The rule just quoted was recognized in Stock Growers Bank of Wheatland v. Gray, 22 Wyo. 482, 144 P. 294, and again referred to in Posvar v. Pearce, 37 Wyo. 509, 263 P. 711. It is true that this language was used, touching that part of the record in proceedings in error included in a bill of exceptions, but we can see no reason on principle why the rule is not pertinent here. Our attention has been directed to no statute or authorities which would lead us to a different conclusion.
No effort was made to secure an amendment or correction of the record below during the term at which the judgment was rendered, although the affidavit of counsel indicates that he knew of its condition in the respect now complained of shortly after the notice of appeal had been served upon him, and long before the close of the term. The affidavits in support of the application to withdraw the record do not show that the rule announced in the case of Callahan v. E.O. Houck Co., supra, could be met. They plainly embody merely the recollection of the clerk and his assistant concerning the entry of the judgment, and they entirely fail to show that "minutes or memoranda in the possession of the court or judge" exist, by which the court below would properly be enabled to amend or correct the record, as respondents assert should be done. It is evident, therefore, that to send the record back under such circumstances would be a useless procedure. When such a situation is presented, an application to withdraw the record for amendment or correction will not be allowed. Goodrich v. Bank, 26 Wyo. 492, 188 P. 36.
As general authorities relative to the amendment of the record after lapse of the term at which a judgment has been entered, see 38 Am. Eng. Ann. Cas., 681, and extended note; 15 C.J. 978, Sec. 398.
In the Hahn case, supra, as we have seen, it was said that it was proper to enter a judgment as a part of the proceedings of the day it was rendered, although the actual entry in the journal was not made until later.

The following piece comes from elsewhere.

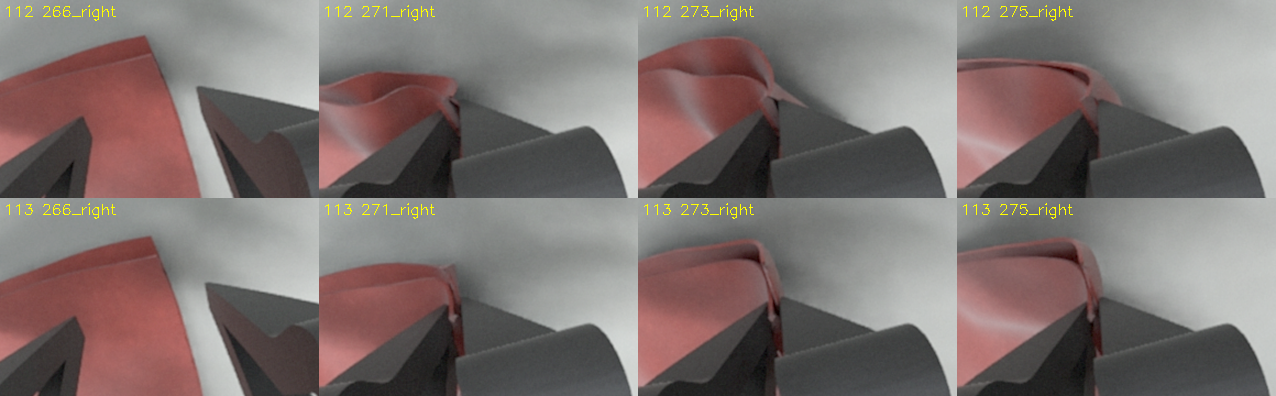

Where that had been done, in the case of Morewood Realty Holding Co. v. The Amazon Rubber Co., 18 Ohio App. 201, it was held that a motion filed at a term of court subsequent to that at which the judgment was rendered, asking the court to correct its record to show the entry of the judgment to have been made on the date when the entry was actually spread upon the journal of the court, the entry not having been spread upon the journal until several days after the day it was rendered, could not be granted under the general code Section 11631 (see W.C.S. 1920, Sec. 5923), authorizing the court to modify its judgment after term "for mistake, neglect or omission of the clerk," as there was no mistake, neglect or omission on the part of the clerk. This decision was subsequently affirmed by the Supreme Court of Ohio. See The Amazon Rubber Co. v. Morewood Realty Holding Co., 109 Ohio St. 291, 142 N.E. 363.
Without disregarding rules established by previous well considered cases in this court, we are unable to sustain the motion to dismiss or grant the application to withdraw the record for correction, and, accordingly, our conclusion is that they must be denied.
BLUME, C.J., and KIMBALL, J., concur.